Yeni Kürtçü açılım sürecinin henüz bir yere evrildiği yok. İktidarın halkımıza vereceği mutlu haberi bekliyoruz. PKK'nın silah bırakma durumu, farklı siyasi açıklamalar ve belirsizliklerle dolu. Bu süreçte, MHP lideri Bahçeli'nin ifadeleri dikkat çekiyor.

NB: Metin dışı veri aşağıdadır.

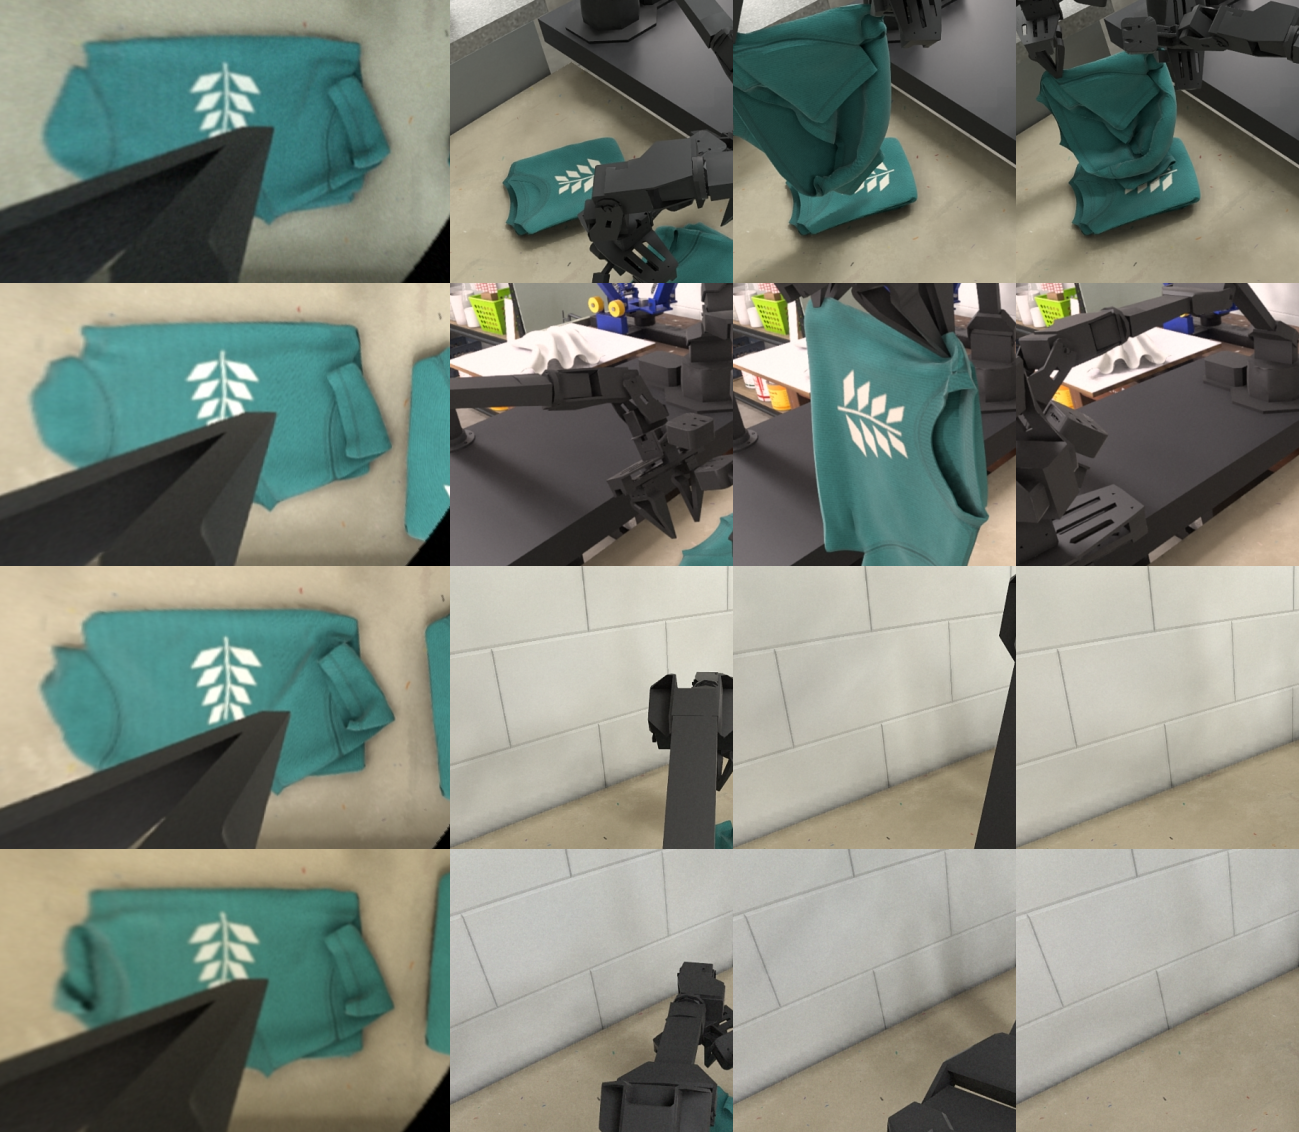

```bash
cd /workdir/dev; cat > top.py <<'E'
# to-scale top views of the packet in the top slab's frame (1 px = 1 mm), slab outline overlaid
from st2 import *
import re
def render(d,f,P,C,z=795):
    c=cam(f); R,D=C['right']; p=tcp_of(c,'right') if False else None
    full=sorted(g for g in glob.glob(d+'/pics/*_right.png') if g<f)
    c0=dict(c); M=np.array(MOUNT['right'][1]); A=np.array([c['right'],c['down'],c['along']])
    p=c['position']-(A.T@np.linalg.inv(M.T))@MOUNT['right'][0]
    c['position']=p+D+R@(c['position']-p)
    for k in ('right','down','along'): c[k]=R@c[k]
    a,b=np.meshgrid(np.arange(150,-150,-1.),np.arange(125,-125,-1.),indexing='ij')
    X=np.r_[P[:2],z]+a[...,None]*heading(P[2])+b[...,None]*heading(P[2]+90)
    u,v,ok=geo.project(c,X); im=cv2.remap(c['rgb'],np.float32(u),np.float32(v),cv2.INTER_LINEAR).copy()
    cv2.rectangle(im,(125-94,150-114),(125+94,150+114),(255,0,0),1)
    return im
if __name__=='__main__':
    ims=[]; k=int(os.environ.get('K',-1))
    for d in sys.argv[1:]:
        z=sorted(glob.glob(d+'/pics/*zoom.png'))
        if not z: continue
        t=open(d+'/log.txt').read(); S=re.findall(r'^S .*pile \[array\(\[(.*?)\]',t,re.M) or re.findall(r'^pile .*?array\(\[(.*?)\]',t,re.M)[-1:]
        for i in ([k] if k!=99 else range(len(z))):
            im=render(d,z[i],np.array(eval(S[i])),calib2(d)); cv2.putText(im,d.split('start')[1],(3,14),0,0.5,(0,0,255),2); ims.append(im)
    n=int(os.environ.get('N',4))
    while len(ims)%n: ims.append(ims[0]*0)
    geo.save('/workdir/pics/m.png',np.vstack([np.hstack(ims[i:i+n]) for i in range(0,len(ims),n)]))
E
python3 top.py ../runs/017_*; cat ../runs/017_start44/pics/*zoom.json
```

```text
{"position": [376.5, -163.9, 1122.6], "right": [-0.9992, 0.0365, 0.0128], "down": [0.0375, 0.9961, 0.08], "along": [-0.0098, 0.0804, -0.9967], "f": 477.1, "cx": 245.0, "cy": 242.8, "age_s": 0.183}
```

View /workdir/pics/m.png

Adını koyamadıkları yeni Kürtçü açılım sürecinin henüz bir yere evrildiği yok. Hep birlikte iktidarın halkımıza vereceği mutlu haberi bekliyoruz. PKK'nın silah bırakma durumu, sadece Apo'nun isteğiyle gerçekleşecek mi? Bu sorunun yanıtı belirsizliğini koruyor. DEM’liler ve Bahçeli'den gelen farklı açıklamalar, sürecin karmaşık yapısını gözler önüne seriyor.
Bir taraftan DEM’liler, diğer taraftan Bahçeli’nin açıklamaları, PKK’nın silah bırakma durumunu netleştirmiyor. “Silah bırakacak” olanların sadece PKK’lılar mı yoksa PYD-YPG de buna dahil mi olduğu belirsiz. Suriye’deki Mazlum Abdi’nin “Bizi kapsamıyor” demesi, tartışmayı daha da karmaşık hale getiriyor.
MHP lideri Bahçeli, PKK’nın silah bırakma sürecine itiraz etti. “YPG’nin çağrıdan muaf olduğunu iddia etmesi, çatlak ses çıkaranların bu mesnetsiz görüşü bir plan dahilinde paylaşması, kurucu önderliğin doğasıyla çelişkilidir” dedi. Bahçeli’nin bu ifadeleri, PKK’nın kurucu önderliğine atıfta bulunarak, muhalefeti eleştiriyor.
Bahçeli’nin kullandığı “kurucu önderlik” kavramı, PKK kurucusunun bizzat kendi ağzından çıkan bir terim. Bu jargon, PYD’li Abdi’nin söyledikleriyle çelişiyor. Bahçeli’nin bu açıklamaları, siyasi tartışmaların derinleşmesine neden oluyor.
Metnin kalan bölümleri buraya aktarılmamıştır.